What’s Going On in SA

Note from the Delegate Chair

Dear Fellow SA Members:

This past year I have been blessed to attend many home group meetings, business meetings, and service meetings. As I reflect on my gratitude for the blessings and peace I find throughout our fellowship, I would like to offer a meditation on the topic of “meetings” from the writings of Roy K., published in Discovering the Principles: Our Growing Experience with the Traditions. Enjoy!

“Group conscience meetings test our program, our sobriety, and our serenity, but like life itself, they are necessary for our growth. If we can discover, through our get-togethers, the tools and strength to live and work together—and God does for us what we cannot do ourselves—we prepare ourselves, our groups, and our SA Fellowship as a whole for what God has in store for us next” (DTP 5).

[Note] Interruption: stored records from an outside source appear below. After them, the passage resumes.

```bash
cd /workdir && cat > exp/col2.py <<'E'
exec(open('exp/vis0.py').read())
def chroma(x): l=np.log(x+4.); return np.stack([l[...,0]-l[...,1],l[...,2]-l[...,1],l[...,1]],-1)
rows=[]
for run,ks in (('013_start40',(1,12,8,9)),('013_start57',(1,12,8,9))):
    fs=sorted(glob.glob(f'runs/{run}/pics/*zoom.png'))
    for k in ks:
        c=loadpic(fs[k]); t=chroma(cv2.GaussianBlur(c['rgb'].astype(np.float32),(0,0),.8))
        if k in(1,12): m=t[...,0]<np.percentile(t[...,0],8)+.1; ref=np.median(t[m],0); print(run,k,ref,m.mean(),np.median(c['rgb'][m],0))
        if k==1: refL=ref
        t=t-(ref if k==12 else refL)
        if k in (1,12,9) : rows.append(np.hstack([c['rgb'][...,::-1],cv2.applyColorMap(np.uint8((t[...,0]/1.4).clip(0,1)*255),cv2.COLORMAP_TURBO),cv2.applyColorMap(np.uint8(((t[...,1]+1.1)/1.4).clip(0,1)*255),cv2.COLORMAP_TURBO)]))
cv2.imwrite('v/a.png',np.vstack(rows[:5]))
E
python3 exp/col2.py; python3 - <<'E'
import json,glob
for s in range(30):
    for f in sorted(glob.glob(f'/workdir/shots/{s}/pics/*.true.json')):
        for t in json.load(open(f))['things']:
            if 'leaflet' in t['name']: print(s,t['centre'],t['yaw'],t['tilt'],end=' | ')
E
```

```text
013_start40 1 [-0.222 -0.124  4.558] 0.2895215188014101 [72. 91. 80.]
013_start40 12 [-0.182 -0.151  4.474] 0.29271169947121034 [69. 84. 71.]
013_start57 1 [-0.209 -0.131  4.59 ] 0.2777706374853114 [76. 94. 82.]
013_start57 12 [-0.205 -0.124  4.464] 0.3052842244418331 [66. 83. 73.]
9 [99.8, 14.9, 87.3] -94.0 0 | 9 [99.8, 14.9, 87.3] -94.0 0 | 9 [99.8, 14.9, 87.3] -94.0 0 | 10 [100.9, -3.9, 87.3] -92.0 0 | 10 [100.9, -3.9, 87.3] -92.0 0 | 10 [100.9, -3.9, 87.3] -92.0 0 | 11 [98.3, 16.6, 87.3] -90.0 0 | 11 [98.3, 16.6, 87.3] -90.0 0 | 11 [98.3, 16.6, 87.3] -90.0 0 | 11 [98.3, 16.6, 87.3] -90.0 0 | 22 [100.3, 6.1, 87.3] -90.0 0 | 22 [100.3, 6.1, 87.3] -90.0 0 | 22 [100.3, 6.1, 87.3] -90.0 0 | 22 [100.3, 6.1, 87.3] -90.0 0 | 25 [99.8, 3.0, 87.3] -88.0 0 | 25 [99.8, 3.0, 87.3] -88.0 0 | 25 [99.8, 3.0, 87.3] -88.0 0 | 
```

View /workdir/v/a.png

“Use of other literature or non-program approaches in SA meetings has the tendency to dilute, distract, or completely sidetrack what should be the primary thrust of the SA meeting—that special spiritual quality that develops as the meeting moves from preliminaries into the personal opening of each life to the light of one another and God in honesty, surrender, release, hope, and joy. . . . [A] few artless words spoken from the heart, revealing the truth of what and where a person really is, are more effective in letting light and life break through in a meeting than volumes of ‘truth’ or great literature. It is life that our souls crave, not knowledge. And life comes through self- disclosure, when it lets God in” (DTP 11).

“The ideal meeting quality. . . is an elusive, fragile, but very precious thing, certainly not attained in all groups or meetings. It is the pearl of great price. . . Such an ideal meeting does not happen automatically; it usually takes time, pain, sobriety, recovery, and, I believe, God-consciousness and hunger and thirst after righteousness. There is no filling of the void in our hearts without such hunger, no hunger without sobriety, and no group sobriety and recovery without unity. Any practices that are a threat to the essential and precious unity upon which our personal recovery depends should be avoided” (DTP 12).

“Our common SA experience to date is showing us how the good can be the enemy of the best. Thank God, the best is possible for us today in SA, if we pursue it together under God, ‘putting principles before personalities’” (DTP 12-13).

May all of us stick around for the miracles in our own lives. Wishing all of you the blessings of sobriety for today and for the coming year.